Every science has its rulebook. Particle physics’ rulebook is known as the Standard Model - a rather succinct set of equations and experimental results that manage to describe everything in the universe down to its smallest moving parts and the vast in-between. Seventeen elementary particles and three forces (sans gravity), and remarkably, just three particles (the up quark, the down quark, and the electron) build nearly everything you ever see: your morning cup of coffee, the distant mountains, and even us humans.

Postulated over more than fifty years, this rulebook has worked astonishingly well. Every careful measurement we have thrown at it has come back saying: yes, the prediction was right. Often right to one part in a million.

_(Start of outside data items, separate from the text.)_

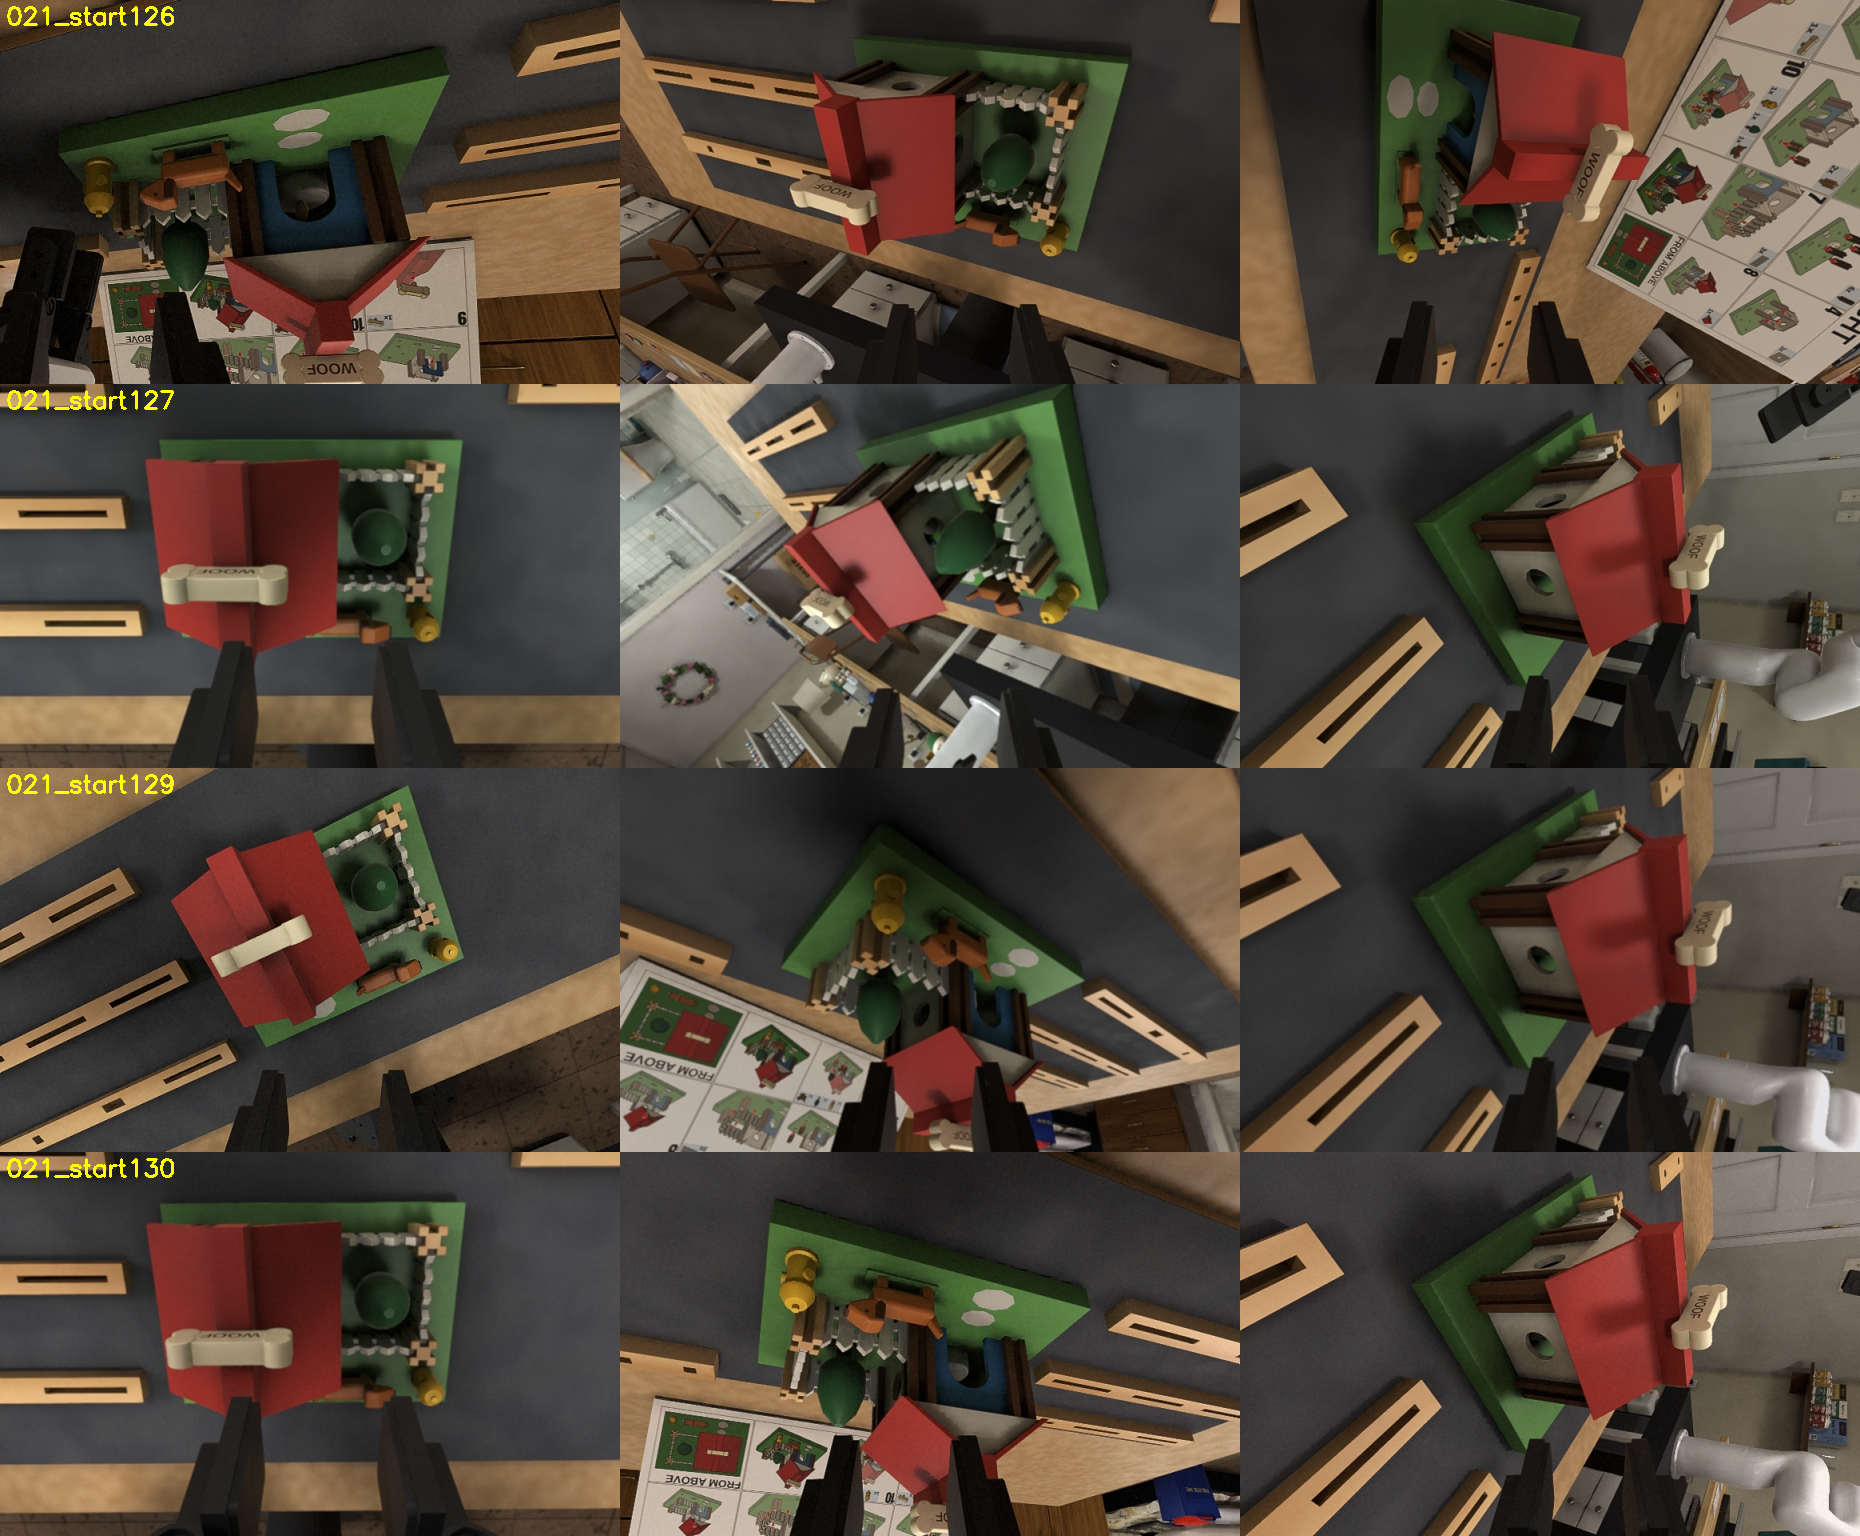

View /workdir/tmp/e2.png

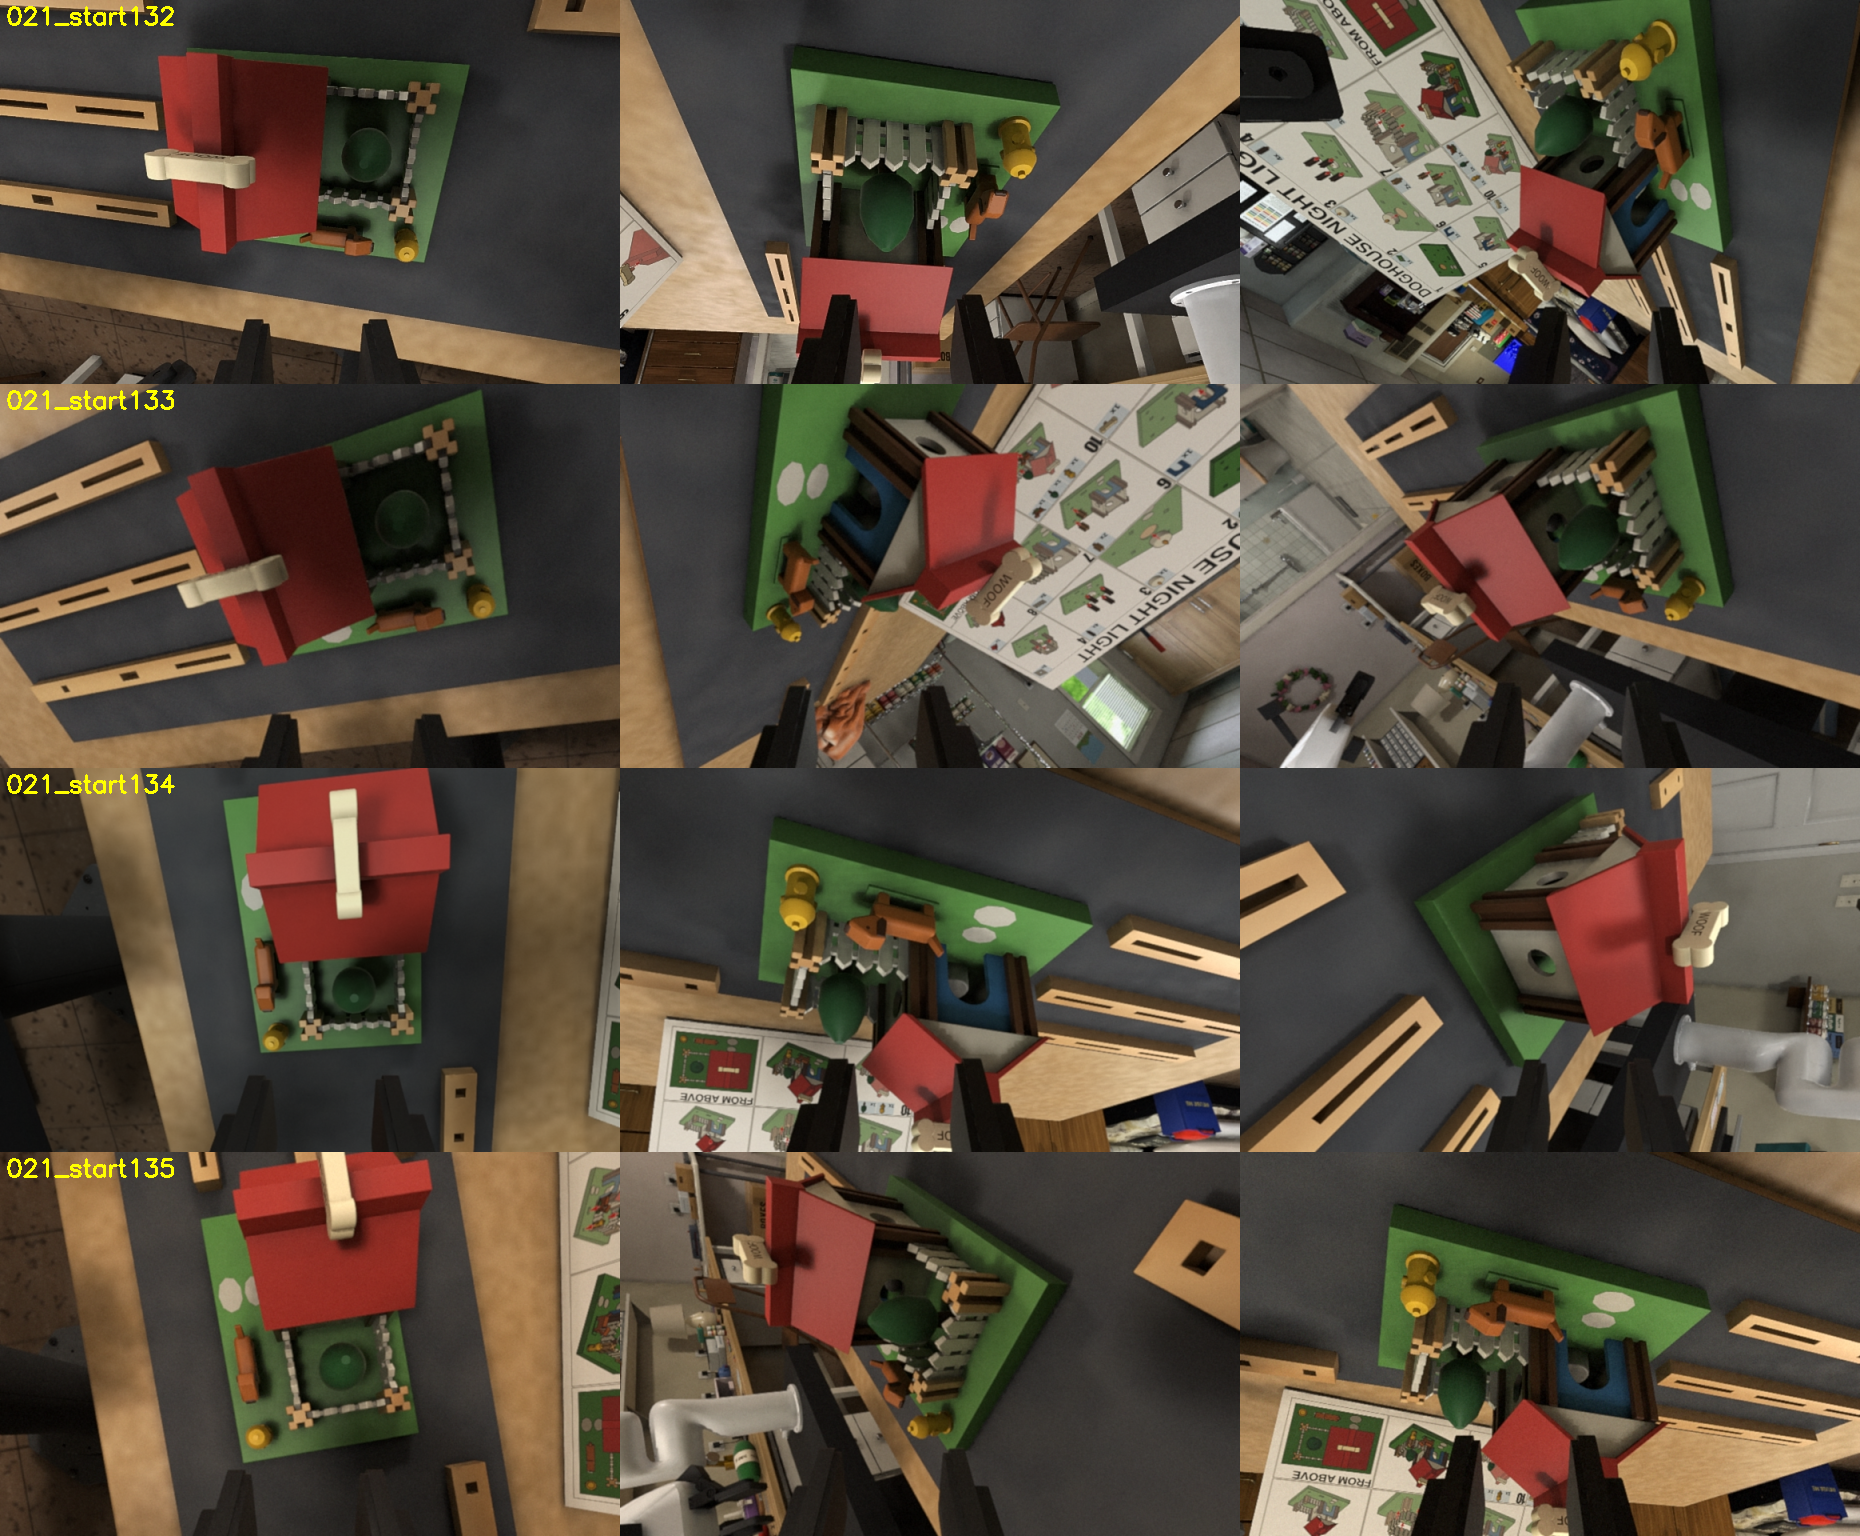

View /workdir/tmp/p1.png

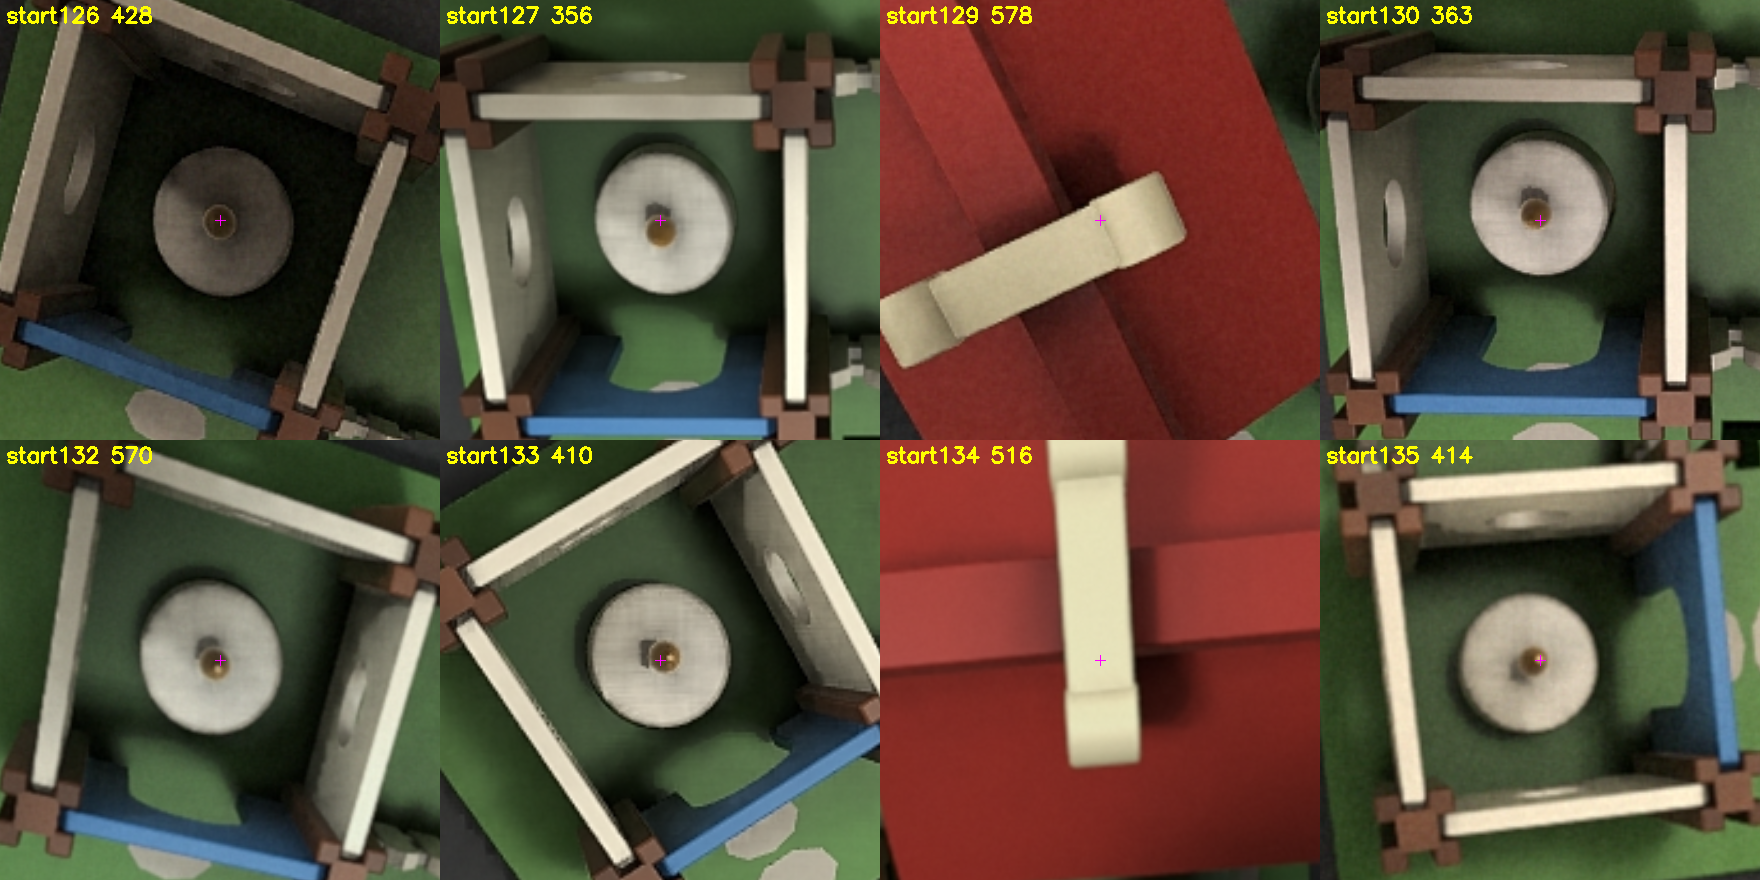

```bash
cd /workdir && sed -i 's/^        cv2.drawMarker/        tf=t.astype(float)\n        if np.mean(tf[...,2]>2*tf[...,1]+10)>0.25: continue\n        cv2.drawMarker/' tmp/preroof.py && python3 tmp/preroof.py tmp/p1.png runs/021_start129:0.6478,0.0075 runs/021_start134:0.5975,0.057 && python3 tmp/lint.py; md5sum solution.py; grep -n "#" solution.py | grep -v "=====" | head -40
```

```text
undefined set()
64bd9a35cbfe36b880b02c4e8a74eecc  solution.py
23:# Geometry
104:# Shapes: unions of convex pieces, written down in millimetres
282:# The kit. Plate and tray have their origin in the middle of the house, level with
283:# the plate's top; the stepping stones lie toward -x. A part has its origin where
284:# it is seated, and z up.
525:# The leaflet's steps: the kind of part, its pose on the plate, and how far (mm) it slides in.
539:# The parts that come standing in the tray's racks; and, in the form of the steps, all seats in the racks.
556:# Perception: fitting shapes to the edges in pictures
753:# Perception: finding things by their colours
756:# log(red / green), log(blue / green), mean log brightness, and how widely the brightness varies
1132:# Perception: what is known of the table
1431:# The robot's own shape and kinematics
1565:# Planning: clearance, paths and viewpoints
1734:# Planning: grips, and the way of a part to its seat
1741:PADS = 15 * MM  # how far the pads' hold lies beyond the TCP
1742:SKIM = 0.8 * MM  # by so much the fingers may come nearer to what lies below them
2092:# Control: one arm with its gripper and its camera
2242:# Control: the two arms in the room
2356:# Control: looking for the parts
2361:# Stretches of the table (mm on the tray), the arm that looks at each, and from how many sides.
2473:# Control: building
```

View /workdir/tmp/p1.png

But the rulebook is incomplete. It says nothing about persistent mysteries: dark matter, which outweighs ordinary matter five-to-one in the cosmos. It cannot explain why the universe is full of matter and almost no antimatter, when the Big Bang must have created equal amounts. There must be missing pages, but we do not yet know where in the book to find them.
That is where my work begins. I look for what physicists call rare decays: events that happen only once in a million, or once in a billion collisions. The Standard Model predicts exactly how rare these events should be. If we count them carefully and the answer comes out even slightly off, that disagreement is a crack in the book: a hint of New Physics.
To create such events, we use the Large Hadron Collider at CERN, a 27-kilometre ring under the French–Swiss border where protons are smashed at almost the speed of light. The LHCb experiment is one of the four major experiments at CERN, and ELTE is one of its participating institutes.
Inside the LHCb experiment, forty million collisions happen every second. That is far more than any computer can store. So how do we catch the rarest of them? With triggers: ultra-fast filters that, in microseconds, decide which collisions look interesting and which to throw away. Without them, no discovery is possible. The LHCb experiment is currently finishing its Run 3 data taking.
As a core member of the ELTE-LHCb group, I contributed to designing the triggers to select interesting events. I am also working on rare decays of a short-lived particle containing the beauty quark, called the “Lambda_b” baryon (a cousin of the ordinary proton and neutron). The rulebook says that nature should treat electrons and muons (the heavier cousins of electrons) exactly the same. My job is to check whether it really does. Even a small mistreatment of one over the other would be a giant clue to what lies beyond.
The Standard Model is one of the greatest achievements of human beings. But somewhere in its pages, there are loopholes. Finding them, one rare event at a time, is what we are here to do.